ANALİZ – 15 Temmuz’un ardından AKP’li Cumhurbaşkanı Tayyip Erdoğan’ın kurduğu tek adam rejiminin ülkeye maliyeti giderek artıyor. Hesap vermediği ve sorgulanamadığı için kendisine yakın iş adamlarına istediği ihaleyi istediği fiyattan verdiren Erdoğan, devletin kasasını ise sıfırladı. Kamuya ait değerli kurumları ve arazileri satan Erdoğan rejiminin 15 Temmuz sonrasında halkın sırtına yüklediği faturanın boyutları ise yıllar sonra ortaya çıkacak.
15 TEMMUZ’LA TEK ADAM REJİMİ KURDU
17-25 Aralık’ta suç üstü yakalanan Erdoğan, eski düşmanı Ergenekon’la anlaşarak kendilerine engel olarak gördüğü Gülen Hareketi ve Türk Silahlı Kuvvetlerini 15 Temmuz bahanesiyle pasifize etmeyi başardı. Erdoğan 15 Temmuz sonrasında başkanlık sistemini getirerek tek yetkili olduğu sistemini kurdu.
ÜLKE İFLASIN EŞİĞİNE GELDİ
17-25 Aralık’la başlayan 15 Temmuz’la doruğa çıkan bu sürecin Türkiye’ye maliyeti ise her geçen gün artıyor. Ekonomik olarak Türkiye’ye iflasın ve çöküşün eşiğine getiren bu süreç her geçen gün kötüleşiyor. Uluslar arası kredi kuruluşları art arda Türkiye’nin notunu düşürmeye devam ederken bu kuruluşlara göre Türkiye ekonomisi iflasın kıyısında bulunuyor. İlk 10 ekonomi arasına girme iddiasındaki Erdoğan yönetimindeki Türkiye ilk 20’den geriye düştü. 15 Temmuz’un ülke ekonomisine verdiği zararın boyutları şimdilik tam olarak ölçülemezken 15 Temmuz’un ülkeye maliyetlerinin bazıları ise şöyle:
DOLAR 6, ALTIN 8 KAT DEĞER KAZANDI
2016 Temmuz’unda 3 TL seviyesinde olan dolar kuru aradan geçen 6 yılda 17.50 seviyesine ulaştı. 125 TL olan gram altın bugün 1000 lira seviyesinden işlem görüyor. Dört kişilik bir ailenin açlık sınırı 1.370 TL’den 6 bin 319 liraya yükseldi. Halk iş aramaktan bile umudunu kesti, işsiz sayısı ise 8.4 milyon kişiyi geçti. 1 liradan satılan ekmeğin fiyatı 5 lirayı aştı. 2016’da 3.5 lira civarında olan motorin fiyatı 30 lirayı bulurken, 4.4 lira olan benzin de 28 liraya ulaştı.

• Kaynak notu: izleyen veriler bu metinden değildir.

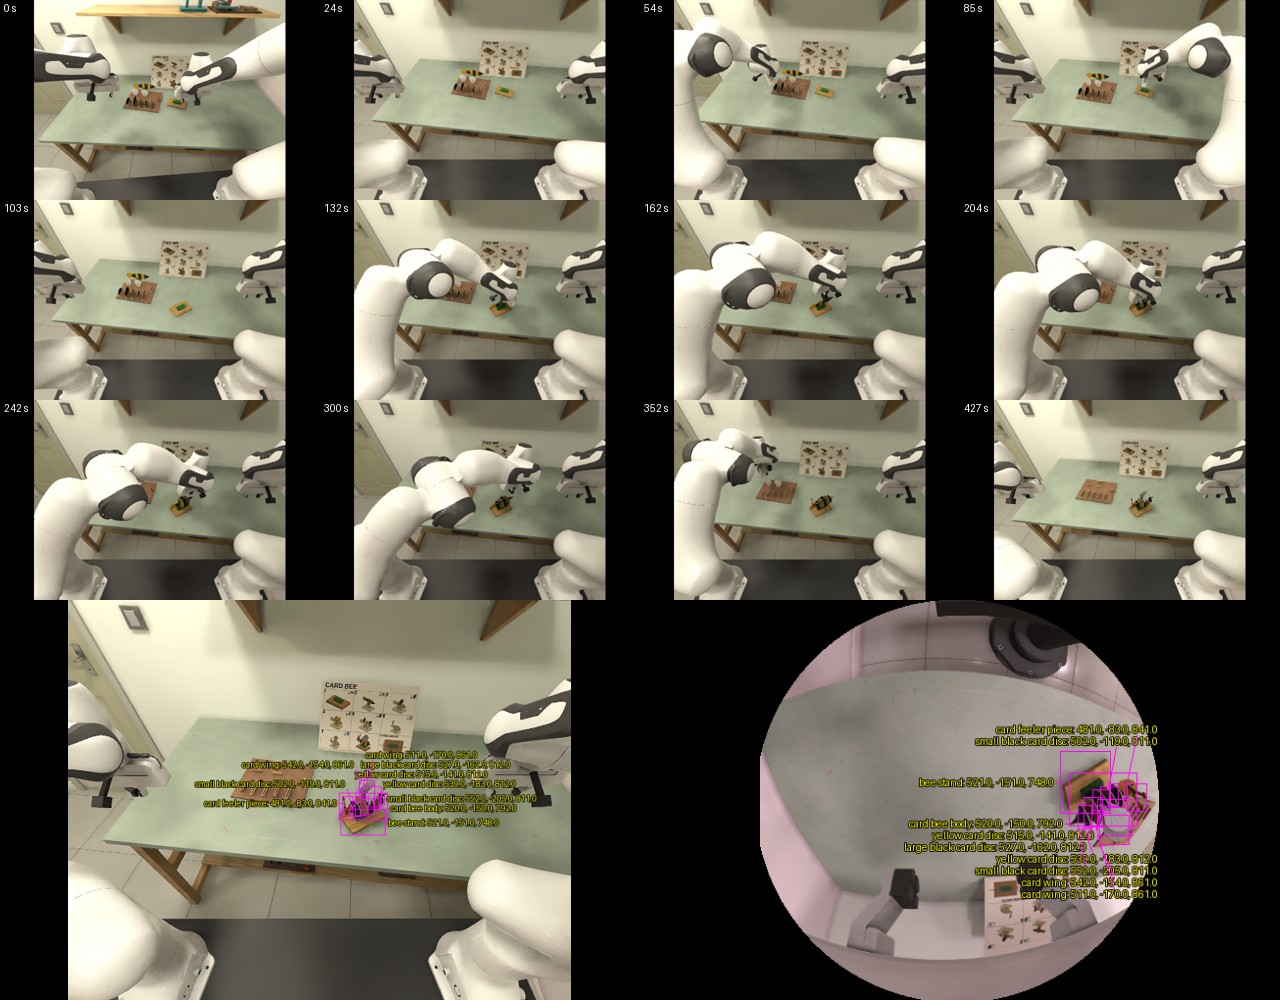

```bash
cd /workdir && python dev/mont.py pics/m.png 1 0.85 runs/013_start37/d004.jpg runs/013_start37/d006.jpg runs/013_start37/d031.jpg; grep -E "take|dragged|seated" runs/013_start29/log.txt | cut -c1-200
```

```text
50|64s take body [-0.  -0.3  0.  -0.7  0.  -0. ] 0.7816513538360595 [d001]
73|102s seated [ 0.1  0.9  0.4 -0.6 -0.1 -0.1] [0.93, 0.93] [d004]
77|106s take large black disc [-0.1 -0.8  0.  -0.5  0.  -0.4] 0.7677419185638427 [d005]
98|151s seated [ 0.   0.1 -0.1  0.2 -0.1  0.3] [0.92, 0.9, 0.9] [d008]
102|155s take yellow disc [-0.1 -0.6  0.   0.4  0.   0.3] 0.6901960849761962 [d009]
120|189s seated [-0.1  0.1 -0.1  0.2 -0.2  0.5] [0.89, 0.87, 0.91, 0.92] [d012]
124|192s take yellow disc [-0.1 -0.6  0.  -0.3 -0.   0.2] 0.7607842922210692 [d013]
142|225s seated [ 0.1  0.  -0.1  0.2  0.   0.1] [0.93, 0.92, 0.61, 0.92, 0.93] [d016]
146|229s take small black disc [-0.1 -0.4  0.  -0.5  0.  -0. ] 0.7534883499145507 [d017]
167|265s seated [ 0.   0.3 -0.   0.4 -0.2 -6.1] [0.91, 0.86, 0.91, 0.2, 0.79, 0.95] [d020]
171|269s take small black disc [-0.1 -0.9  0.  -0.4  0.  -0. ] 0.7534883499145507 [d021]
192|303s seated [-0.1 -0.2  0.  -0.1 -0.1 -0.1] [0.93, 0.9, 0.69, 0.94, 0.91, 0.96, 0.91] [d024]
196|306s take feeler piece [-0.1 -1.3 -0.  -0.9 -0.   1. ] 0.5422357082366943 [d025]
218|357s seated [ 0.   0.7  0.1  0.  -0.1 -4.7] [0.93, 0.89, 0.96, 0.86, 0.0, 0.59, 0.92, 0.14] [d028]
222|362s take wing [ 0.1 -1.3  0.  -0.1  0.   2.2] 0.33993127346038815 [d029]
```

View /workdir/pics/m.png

DOLAR ARTIŞI HALKIN SIRTINA TRİLYONLUK MALİYETLER YÜKLEDİ
2016 Temmuz’unda 168 milyar dolar olan dış borç stoku aradan geçen sürede 450 milyar doları aştı. Dolar artışından dolayı halkın sırtına yüklenen meblağ ise giderek artıyor. 2016 yılında 168 milyar dolar için 504 milyar lira ödemesi gereken Türkiye, bugün döviz ve artan borç nedeniyle 450 milyarlık borcu için 7.875 trilyon lira ödemesi gerekiyor.
HALK TEMEL İHTİYAÇLARINI ALAMAZ HALE GELDİ
2016 yılında yüzde 8’lerde olan enflasyon aradan geçen 6 yılda rekor tazeleyerek yüzde 80’e yaklaştı. Bağımsız ekonomistlere göre ise gerçek enflasyon yüzde 175’i geçti. TL’nin değer kaybetmesi ve artan enflasyon nedeniyle maaşlar ve halkın alım gücü azaldı. İğneden ipliğe her şeye zam üstüne zam gelirken, temel ihtiyaç maddelerinde fahiş fiyat artışları devam ediyor. Başta ayçiçek yağı, şeker, un olmak üzere birçok temel gıda maddesinde sıkıntılar yaşandı ve yaşanmaya devam ediyor.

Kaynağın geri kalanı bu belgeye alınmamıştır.